The Arabs at the Mahdi’s camp have moved the camp further inland; they did this at sundown yesterday. It is on the tapis that they may retire altogether; if so it will be glorious. The camp opposite the Lines on South is much diminished, not more than five or six tents. The Arabs there have gone to Giraffe and El foun on the Blue Nile. With the exception of the Arab guns firing on Mogrim, and our guns answering, everything is quiet to-day. In a couple of hours the Arabs fired sixteen shells without the least effect. Their gun ammunition must be nearly expended. A woman was slightly wounded at Bourré this morning. The Arabs work on a regular principle with the captured black troops. They know that they will escape to us if they can, in the first instance, so they keep them on short rations, and promise them full rations if they fight us. They then force them into contact with us for (at first) appearance sake and to get the full rations; when in contact with us we fire on and kill some of them, then their black blood gets up, and they retaliate en bonne volonté, and are egged on by the Arabs, who say to them, “Now you have fired on the Government troops you are in for it; the Government will never pardon you,” and so thus we get no more deserters. It was the same way at Bourré, before we fired on the Arabs we got plenty of deserters, but when once we gave them a slating no more came in; they are compromised with the Mahdi’s cause, and afraid of us if they come in. The Janissaries were the children of Christian parents captured when young, and they fought with vigour against the Christians when they grew up. Scarcely ever is the true Arab in the front, so they say.
We have ninety men in hospital at present, of which fifty-four are wounded. We had one man killed, and one wounded at Mogrim to-day. A woman was wounded in the town yesterday. Report in town says seventy of our captured soldiers have deserted and have entered the fort at Omdurman.

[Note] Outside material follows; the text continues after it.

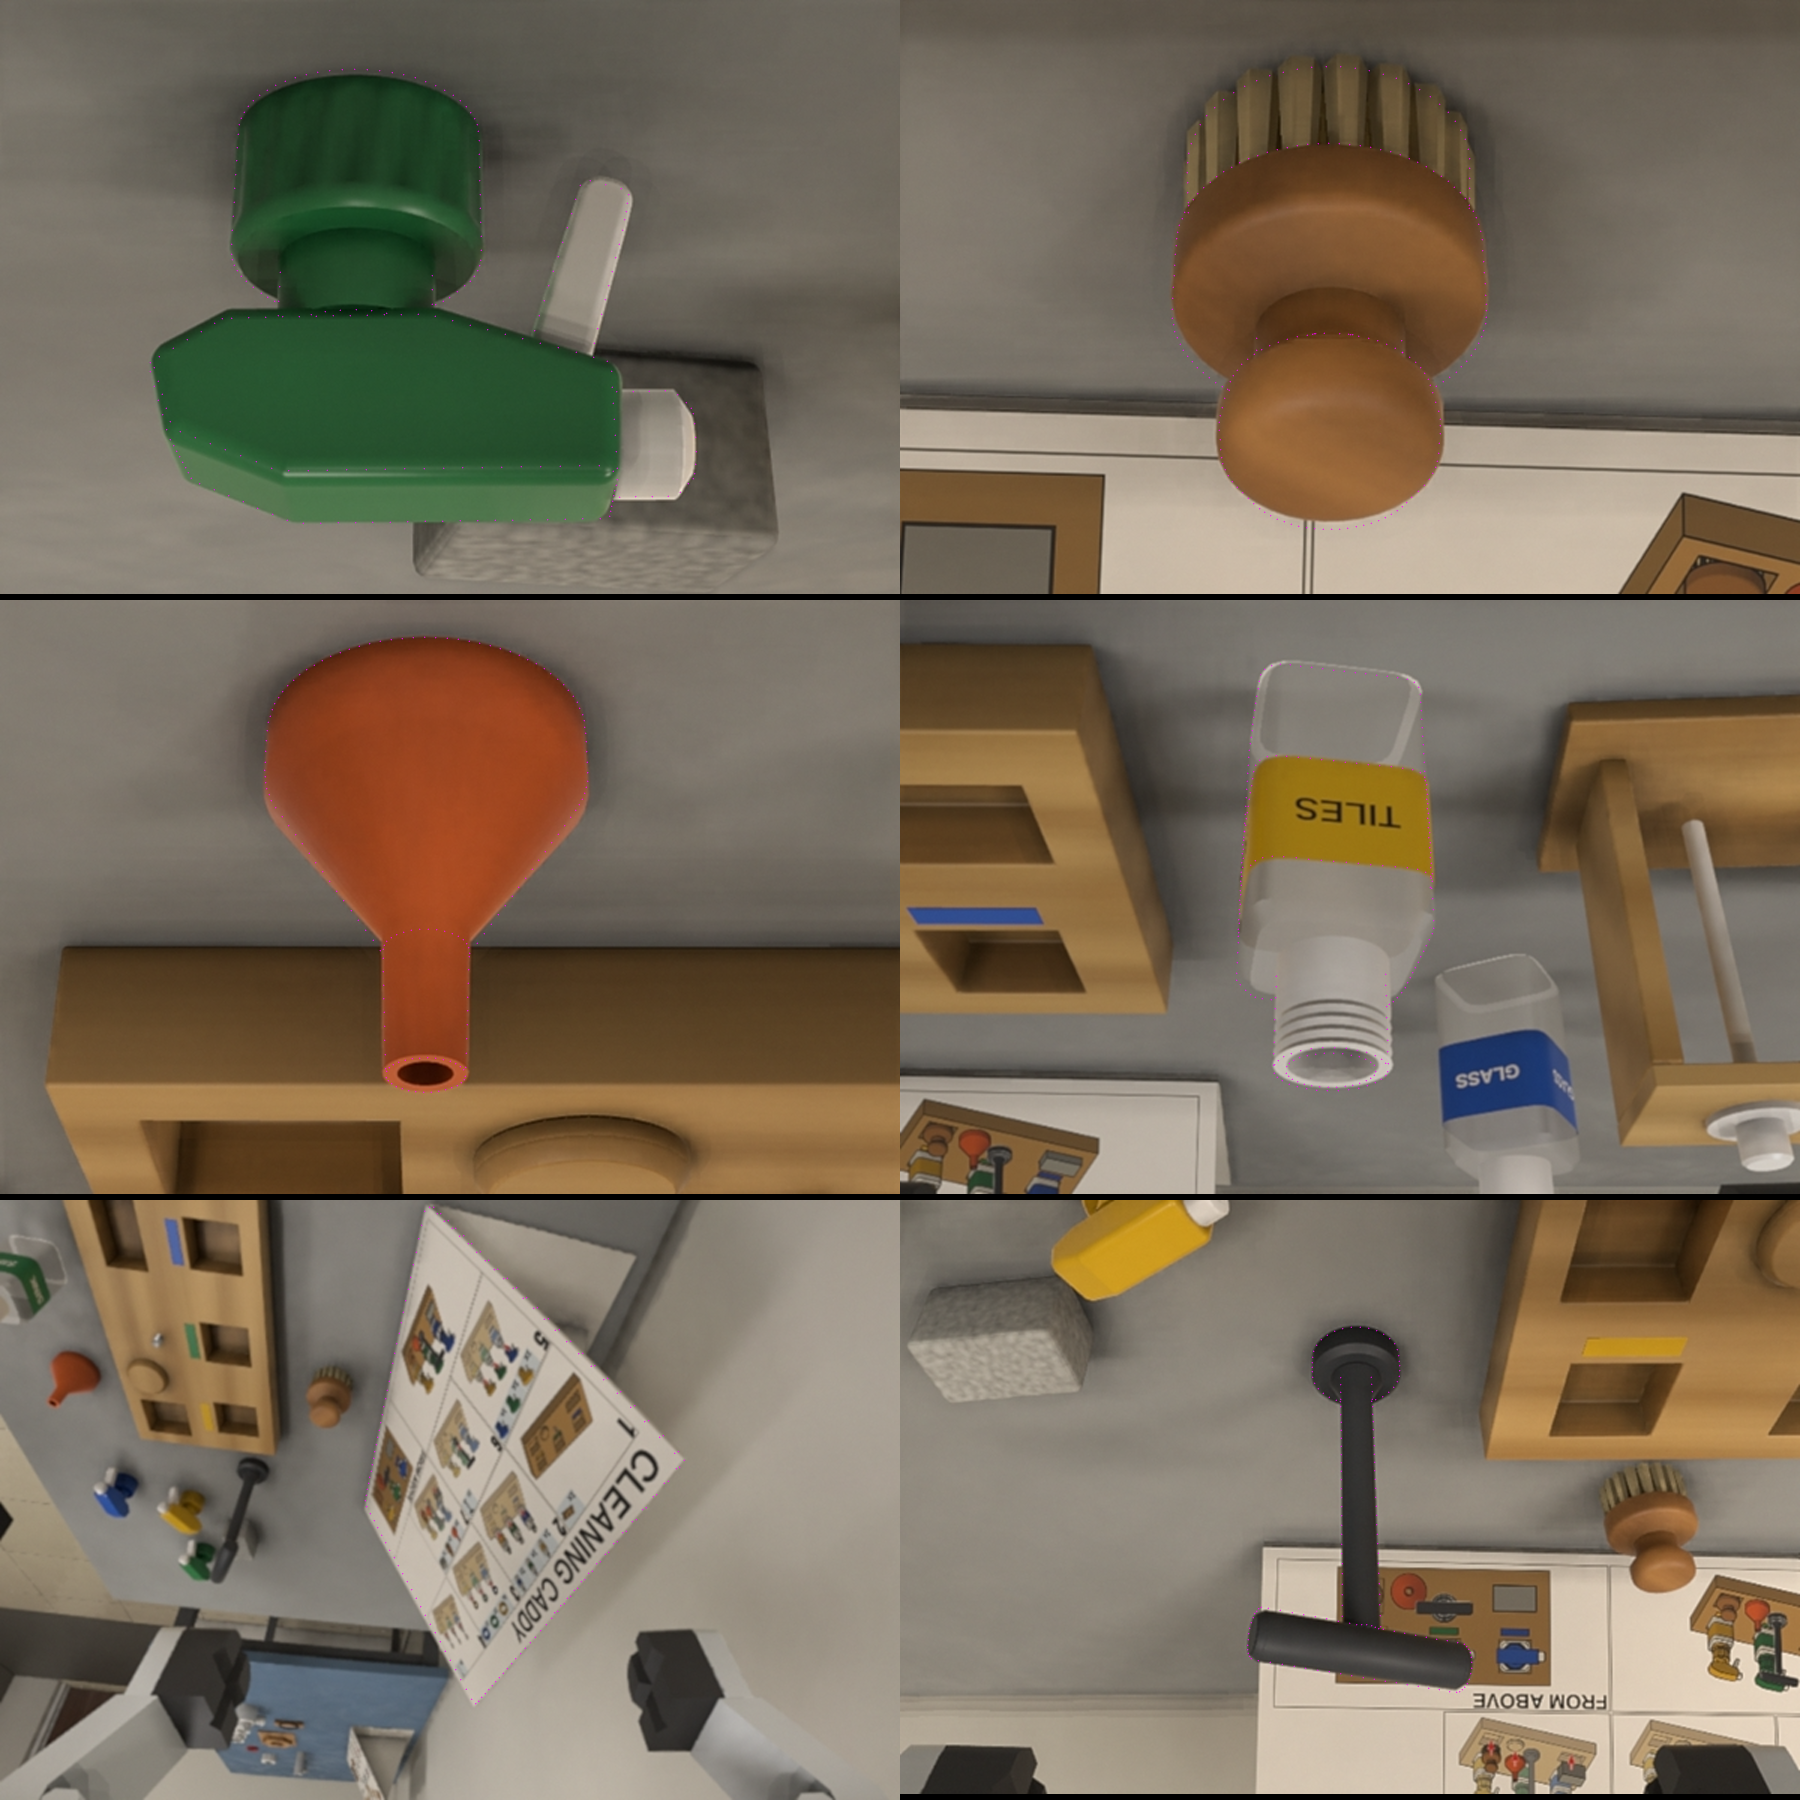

Having been assured by my officers that it was a most terrible risk even to go along the bank near the Husseinyeh, even by night, owing to the Arabs’ rifle fire, and being extremely sceptical of the past (putting down the information given me as an excuse for doing nothing towards taking off the Husseinyeh the first night she got aground; and also as an effort to enhance the danger and daring of those men who did take off the ammunition, &c., the night before last), I went down to-night at 11.30 and found it was all a myth, and that if I wished I could take her off without any risk. However, as she is a target and occupies the attention of the Arabs, who leave the fort at Omdurman alone in consequence of her, I shall leave her as she is. Of course, needless to say, I found all the officers in charge absent; they had gone home to bed! However, I am not put out at it. They are, as a rule, the very feeblest of the conies, and nothing will change their nature. The Husseinyeh lies close to the junction of the White and Blue Niles, and one may say is within our lines.
I daresay this is a repetition, but if we do get out of this mess it is a miracle, for I do not think a slacker lot of officers ever could be found, but a bad workman always complains of his tools. A good workman turns out good work however rotten his tools may be.
November17.—It is really amusing to find (when one can scarcely call one’s life one’s own) one’s servant, already with one wife (which most men find is enough), coming and asking for leave for three days, in order to take another wife. Yet such was the case, a few days ago, with one of my servants.